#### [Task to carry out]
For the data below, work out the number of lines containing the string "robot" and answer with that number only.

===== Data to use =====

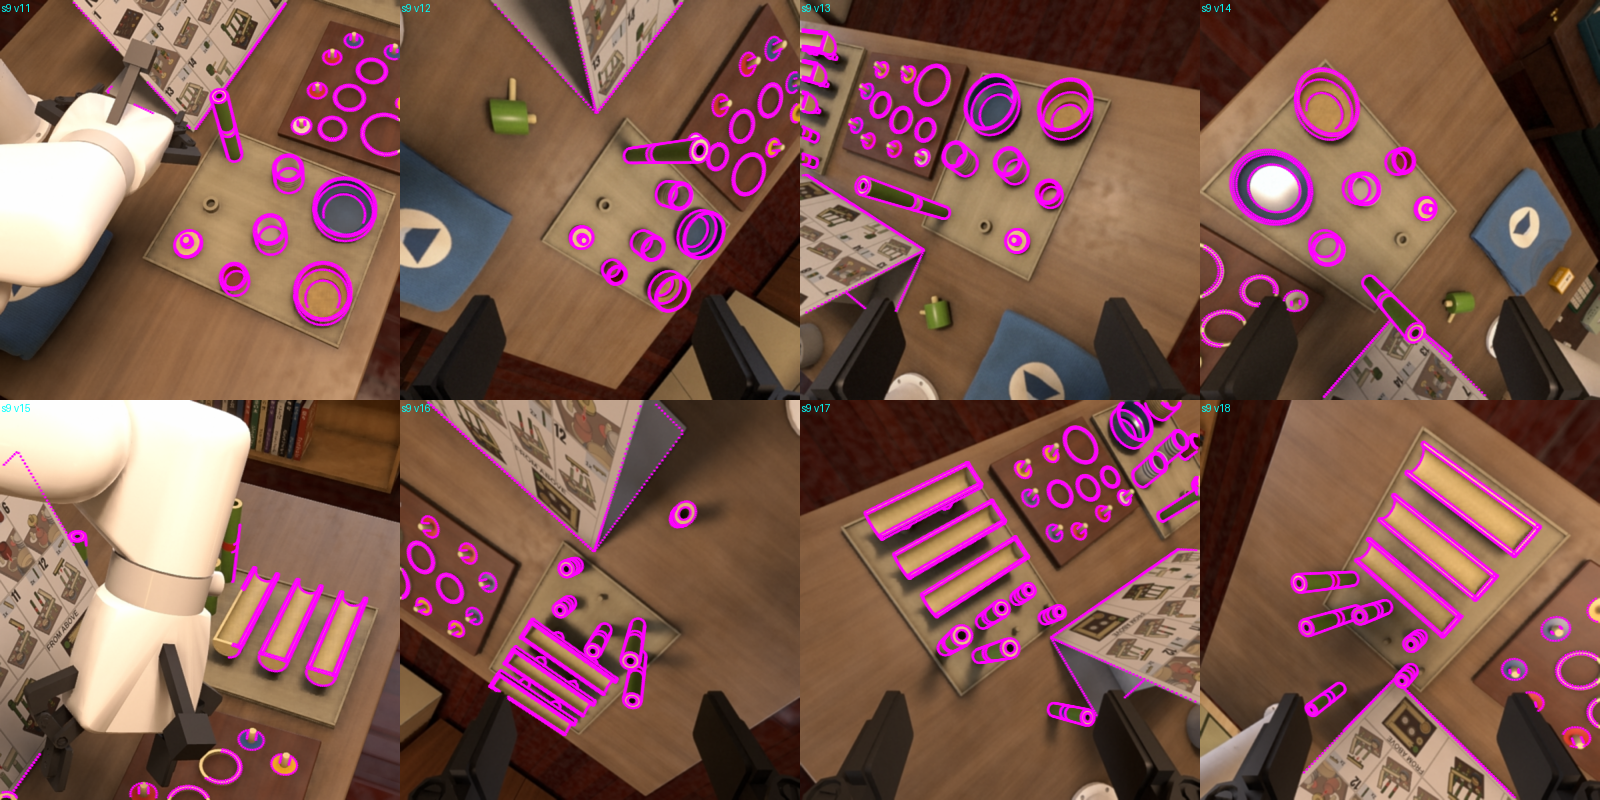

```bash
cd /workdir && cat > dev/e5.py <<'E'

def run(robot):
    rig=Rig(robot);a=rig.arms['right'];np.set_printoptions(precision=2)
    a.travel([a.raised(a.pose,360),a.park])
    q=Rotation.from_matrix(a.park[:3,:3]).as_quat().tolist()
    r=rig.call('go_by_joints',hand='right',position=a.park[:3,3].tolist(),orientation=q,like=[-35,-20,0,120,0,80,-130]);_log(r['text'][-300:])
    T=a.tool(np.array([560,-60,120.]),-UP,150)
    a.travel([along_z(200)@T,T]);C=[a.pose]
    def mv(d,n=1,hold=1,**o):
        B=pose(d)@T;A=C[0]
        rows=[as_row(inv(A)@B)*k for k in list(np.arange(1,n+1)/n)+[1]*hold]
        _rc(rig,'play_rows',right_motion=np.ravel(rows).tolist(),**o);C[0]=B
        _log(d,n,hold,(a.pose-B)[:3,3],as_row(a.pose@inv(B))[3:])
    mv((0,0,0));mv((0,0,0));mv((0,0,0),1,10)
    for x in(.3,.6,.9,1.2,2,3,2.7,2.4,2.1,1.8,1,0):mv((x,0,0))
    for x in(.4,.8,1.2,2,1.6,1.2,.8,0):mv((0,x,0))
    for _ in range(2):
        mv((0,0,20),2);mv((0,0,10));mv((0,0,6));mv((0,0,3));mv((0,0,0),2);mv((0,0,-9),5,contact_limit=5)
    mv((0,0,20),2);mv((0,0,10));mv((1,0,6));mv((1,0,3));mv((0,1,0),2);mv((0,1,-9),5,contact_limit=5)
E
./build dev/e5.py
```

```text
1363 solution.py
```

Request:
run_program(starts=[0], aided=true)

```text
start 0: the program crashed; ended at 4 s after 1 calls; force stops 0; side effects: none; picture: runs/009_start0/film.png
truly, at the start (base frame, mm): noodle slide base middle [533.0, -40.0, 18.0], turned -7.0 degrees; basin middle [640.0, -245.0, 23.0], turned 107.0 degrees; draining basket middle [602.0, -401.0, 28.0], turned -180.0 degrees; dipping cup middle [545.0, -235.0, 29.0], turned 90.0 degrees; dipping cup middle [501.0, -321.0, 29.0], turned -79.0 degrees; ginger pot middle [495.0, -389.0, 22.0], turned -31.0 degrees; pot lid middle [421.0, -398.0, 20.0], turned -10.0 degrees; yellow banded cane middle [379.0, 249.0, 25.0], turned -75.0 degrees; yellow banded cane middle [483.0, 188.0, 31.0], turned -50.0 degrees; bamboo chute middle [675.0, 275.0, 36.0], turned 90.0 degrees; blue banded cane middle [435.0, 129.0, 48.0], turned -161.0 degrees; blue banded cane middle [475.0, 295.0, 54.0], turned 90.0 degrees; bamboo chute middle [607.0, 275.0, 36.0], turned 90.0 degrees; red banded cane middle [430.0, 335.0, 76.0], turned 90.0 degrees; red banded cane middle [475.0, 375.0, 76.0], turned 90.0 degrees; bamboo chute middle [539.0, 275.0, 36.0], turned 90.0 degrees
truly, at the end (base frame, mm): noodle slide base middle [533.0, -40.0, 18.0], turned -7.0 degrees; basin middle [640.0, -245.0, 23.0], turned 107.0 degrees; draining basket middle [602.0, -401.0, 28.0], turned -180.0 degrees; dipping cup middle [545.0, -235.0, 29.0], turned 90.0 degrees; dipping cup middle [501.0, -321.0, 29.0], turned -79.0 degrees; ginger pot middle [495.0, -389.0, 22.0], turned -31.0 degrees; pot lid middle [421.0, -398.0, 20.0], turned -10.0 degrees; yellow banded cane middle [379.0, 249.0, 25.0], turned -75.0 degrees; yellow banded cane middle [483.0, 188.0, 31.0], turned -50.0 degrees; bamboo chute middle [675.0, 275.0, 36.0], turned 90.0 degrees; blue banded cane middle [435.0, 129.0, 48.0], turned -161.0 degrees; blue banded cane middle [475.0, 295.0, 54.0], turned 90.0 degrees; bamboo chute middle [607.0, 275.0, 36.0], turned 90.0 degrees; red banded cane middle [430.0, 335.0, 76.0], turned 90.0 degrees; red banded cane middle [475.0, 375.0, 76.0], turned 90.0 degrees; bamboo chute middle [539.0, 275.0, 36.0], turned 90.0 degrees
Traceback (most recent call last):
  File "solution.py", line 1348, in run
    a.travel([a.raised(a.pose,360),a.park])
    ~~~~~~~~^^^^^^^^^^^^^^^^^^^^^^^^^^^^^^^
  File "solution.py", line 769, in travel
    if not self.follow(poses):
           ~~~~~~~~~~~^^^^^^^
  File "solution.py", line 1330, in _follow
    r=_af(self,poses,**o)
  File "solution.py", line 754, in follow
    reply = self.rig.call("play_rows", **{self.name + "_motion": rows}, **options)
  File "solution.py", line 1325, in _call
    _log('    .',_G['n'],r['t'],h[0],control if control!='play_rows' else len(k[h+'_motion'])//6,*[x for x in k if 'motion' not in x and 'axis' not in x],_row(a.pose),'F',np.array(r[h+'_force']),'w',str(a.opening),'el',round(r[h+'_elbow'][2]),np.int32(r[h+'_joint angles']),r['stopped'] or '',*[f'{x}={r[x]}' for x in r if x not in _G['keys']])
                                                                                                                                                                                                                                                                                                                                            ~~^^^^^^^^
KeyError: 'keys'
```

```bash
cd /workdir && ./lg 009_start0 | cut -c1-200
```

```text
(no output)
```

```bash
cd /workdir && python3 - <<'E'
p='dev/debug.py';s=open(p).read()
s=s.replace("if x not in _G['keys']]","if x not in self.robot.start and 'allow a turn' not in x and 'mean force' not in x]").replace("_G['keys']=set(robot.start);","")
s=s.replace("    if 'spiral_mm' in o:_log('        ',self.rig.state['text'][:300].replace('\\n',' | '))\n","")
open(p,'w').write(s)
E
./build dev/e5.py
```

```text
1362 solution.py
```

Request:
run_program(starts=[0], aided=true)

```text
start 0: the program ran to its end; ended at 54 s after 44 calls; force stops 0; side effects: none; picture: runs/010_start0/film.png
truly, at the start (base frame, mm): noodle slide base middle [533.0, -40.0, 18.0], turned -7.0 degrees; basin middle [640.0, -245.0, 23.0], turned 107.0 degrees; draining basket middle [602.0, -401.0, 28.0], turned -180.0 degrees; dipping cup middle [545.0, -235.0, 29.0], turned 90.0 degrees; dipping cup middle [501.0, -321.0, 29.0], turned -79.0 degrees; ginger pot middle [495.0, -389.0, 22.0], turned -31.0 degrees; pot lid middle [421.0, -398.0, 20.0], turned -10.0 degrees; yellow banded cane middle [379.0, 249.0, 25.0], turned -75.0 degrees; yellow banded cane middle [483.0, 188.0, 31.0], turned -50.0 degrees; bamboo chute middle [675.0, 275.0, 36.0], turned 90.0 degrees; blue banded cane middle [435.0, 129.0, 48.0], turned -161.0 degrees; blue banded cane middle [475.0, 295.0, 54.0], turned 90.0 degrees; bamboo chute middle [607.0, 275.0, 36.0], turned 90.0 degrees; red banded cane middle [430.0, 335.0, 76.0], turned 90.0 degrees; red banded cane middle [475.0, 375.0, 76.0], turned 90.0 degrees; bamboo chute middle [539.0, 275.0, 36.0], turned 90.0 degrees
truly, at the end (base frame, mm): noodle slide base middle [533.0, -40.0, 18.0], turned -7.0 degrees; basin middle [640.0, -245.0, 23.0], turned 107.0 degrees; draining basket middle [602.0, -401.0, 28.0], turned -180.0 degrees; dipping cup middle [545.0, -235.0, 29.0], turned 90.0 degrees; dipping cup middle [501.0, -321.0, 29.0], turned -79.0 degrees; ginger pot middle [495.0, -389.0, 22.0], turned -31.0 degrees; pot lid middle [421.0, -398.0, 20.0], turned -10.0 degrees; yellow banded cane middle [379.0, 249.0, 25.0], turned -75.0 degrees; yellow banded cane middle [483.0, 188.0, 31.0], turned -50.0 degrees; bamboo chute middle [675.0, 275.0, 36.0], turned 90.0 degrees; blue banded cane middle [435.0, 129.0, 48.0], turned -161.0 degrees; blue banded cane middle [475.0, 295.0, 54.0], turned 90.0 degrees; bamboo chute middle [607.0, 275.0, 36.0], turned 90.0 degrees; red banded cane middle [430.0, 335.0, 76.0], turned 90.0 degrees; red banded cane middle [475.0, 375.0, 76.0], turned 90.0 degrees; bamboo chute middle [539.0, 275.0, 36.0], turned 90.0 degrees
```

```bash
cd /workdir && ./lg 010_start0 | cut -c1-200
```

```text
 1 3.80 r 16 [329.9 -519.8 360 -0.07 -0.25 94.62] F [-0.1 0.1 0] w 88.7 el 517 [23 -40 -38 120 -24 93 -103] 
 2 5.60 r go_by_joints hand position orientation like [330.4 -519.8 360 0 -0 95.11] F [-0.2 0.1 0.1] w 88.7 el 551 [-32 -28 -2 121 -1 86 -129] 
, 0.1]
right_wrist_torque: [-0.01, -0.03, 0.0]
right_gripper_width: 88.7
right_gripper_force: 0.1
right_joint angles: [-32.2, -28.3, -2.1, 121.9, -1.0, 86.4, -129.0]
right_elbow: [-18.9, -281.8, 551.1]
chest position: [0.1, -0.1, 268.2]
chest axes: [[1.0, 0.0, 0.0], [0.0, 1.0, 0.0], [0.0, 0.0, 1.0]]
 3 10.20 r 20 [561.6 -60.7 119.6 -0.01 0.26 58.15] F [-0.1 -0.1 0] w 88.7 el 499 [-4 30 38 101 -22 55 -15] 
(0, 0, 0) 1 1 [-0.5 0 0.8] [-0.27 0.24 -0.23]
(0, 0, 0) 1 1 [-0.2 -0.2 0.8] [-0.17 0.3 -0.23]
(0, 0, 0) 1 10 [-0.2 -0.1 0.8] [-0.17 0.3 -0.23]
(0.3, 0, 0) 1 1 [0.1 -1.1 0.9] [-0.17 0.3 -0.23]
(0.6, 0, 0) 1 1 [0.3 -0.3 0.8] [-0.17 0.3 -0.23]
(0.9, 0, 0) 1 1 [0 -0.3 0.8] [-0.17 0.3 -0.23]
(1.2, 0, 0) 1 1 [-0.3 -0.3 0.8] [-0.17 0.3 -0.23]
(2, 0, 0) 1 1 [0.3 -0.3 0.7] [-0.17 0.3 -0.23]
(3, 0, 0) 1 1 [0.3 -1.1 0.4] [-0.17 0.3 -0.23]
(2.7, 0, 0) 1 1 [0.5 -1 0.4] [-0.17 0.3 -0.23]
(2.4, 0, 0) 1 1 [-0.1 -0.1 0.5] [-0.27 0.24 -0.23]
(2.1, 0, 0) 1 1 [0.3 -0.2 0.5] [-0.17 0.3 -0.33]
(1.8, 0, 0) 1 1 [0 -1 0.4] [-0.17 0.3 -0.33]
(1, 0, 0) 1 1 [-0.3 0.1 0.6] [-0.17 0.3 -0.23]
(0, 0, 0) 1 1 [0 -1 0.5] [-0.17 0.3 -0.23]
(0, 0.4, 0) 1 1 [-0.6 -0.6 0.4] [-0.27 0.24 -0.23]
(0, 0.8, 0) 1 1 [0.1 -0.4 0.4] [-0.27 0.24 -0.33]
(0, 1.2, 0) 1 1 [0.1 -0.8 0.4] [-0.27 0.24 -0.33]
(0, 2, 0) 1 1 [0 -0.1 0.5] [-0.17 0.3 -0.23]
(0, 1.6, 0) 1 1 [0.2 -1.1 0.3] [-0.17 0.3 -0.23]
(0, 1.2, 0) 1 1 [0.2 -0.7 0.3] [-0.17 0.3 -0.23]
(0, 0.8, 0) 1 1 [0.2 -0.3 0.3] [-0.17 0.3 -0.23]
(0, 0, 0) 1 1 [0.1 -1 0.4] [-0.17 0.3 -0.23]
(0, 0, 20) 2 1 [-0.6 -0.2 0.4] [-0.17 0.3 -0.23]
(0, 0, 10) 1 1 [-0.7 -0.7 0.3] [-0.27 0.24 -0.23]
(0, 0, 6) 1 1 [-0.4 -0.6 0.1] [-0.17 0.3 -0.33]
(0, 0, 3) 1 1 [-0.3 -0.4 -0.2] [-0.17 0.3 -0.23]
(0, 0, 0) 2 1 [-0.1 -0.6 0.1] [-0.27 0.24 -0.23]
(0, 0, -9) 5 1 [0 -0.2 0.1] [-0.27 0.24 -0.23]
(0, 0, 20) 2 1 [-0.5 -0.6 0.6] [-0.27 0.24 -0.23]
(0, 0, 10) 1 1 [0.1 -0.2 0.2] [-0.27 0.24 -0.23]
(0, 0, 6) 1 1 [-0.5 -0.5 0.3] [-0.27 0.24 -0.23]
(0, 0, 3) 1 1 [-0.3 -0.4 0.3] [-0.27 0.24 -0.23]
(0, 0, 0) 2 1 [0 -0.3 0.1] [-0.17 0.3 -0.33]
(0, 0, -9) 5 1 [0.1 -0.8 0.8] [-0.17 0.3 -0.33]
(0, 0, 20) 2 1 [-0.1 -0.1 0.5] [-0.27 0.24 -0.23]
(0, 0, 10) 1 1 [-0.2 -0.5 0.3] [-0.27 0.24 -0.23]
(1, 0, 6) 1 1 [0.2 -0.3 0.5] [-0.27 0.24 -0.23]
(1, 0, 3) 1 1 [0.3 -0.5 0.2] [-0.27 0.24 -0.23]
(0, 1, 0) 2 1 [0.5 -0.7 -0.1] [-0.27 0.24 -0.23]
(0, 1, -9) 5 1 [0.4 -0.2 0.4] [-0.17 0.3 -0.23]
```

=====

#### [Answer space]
3